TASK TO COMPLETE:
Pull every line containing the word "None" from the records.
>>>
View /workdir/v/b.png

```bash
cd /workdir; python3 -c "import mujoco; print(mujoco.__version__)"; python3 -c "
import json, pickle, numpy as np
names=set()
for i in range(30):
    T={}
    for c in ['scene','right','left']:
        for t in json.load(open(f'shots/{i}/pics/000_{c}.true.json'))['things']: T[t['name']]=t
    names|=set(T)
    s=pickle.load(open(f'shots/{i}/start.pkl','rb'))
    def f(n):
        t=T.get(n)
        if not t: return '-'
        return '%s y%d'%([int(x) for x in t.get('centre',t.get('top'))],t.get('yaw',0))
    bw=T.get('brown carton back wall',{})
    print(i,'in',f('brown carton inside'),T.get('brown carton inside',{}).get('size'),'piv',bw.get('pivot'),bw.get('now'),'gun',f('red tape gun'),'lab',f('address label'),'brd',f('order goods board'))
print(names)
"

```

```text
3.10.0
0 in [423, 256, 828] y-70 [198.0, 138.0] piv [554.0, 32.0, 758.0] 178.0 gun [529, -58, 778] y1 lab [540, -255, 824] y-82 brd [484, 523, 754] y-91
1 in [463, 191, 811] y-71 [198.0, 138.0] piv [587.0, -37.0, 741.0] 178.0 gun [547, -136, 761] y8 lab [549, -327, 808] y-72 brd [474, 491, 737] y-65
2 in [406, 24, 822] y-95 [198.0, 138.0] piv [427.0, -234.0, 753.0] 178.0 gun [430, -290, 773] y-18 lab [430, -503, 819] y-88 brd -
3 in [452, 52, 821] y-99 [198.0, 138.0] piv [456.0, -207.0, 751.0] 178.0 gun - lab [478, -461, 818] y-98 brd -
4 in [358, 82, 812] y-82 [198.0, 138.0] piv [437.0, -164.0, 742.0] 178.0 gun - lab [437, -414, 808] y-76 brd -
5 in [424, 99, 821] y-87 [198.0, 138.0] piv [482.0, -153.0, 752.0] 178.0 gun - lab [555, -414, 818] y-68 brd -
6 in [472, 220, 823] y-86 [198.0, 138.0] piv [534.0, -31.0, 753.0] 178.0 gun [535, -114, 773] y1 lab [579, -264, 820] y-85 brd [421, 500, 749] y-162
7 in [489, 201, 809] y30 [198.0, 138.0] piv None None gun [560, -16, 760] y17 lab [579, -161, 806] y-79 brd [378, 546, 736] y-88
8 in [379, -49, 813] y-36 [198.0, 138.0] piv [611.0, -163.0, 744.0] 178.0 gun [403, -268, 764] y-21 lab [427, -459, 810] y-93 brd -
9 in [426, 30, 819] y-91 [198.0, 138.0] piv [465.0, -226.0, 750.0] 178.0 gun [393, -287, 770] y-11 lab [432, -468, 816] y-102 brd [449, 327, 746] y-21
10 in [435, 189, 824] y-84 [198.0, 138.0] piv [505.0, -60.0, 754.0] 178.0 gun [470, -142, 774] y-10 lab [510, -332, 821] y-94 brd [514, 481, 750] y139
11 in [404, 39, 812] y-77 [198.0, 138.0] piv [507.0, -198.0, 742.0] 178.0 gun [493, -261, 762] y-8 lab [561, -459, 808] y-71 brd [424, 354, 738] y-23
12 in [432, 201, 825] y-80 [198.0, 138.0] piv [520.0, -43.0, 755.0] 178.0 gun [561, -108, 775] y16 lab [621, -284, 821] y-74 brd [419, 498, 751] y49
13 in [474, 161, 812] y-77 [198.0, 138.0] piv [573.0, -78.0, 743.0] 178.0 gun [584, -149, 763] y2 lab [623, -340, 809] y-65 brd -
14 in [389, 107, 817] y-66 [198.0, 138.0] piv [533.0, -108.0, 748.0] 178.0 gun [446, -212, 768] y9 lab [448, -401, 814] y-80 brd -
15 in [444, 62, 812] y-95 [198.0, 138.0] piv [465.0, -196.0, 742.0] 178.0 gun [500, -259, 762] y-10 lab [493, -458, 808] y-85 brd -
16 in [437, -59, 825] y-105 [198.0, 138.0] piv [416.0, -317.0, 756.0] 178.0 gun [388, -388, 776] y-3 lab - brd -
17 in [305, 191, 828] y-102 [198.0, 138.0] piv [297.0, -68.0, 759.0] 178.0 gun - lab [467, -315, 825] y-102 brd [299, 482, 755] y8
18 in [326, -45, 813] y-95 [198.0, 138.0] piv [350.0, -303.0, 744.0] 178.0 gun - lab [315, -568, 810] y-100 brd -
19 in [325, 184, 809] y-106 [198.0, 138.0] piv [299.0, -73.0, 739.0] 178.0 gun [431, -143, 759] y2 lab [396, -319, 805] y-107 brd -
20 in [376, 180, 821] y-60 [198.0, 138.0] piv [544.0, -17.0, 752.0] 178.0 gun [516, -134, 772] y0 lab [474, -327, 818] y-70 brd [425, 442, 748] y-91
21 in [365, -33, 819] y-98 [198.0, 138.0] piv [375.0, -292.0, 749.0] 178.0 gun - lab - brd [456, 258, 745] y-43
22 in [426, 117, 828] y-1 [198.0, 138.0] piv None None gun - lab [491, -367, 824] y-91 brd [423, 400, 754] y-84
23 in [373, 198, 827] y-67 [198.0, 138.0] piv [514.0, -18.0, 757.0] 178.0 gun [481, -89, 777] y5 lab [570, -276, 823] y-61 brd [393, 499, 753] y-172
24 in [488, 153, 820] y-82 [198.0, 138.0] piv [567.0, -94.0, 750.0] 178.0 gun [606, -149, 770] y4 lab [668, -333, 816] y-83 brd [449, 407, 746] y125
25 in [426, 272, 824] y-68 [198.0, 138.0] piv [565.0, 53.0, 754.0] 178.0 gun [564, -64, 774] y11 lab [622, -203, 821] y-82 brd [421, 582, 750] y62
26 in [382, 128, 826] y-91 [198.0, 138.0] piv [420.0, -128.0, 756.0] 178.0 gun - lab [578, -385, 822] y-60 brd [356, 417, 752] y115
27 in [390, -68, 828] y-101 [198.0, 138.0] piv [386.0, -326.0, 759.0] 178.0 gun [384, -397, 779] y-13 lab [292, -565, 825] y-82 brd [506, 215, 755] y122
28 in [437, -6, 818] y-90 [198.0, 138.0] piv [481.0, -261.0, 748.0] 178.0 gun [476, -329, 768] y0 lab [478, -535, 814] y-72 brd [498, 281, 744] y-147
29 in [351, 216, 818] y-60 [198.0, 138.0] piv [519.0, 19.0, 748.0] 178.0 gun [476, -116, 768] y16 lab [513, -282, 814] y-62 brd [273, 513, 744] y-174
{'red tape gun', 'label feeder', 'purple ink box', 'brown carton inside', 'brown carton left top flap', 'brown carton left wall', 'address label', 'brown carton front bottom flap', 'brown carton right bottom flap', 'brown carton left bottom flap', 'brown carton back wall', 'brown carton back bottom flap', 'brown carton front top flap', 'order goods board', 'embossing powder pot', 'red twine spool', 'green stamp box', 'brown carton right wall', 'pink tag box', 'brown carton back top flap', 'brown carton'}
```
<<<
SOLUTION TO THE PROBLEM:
7 in [489, 201, 809] y30 [198.0, 138.0] piv None None gun [560, -16, 760] y17 lab [579, -161, 806] y-79 brd [378, 546, 736] y-88
22 in [426, 117, 828] y-1 [198.0, 138.0] piv None None gun - lab [491, -367, 824] y-91 brd [423, 400, 754] y-84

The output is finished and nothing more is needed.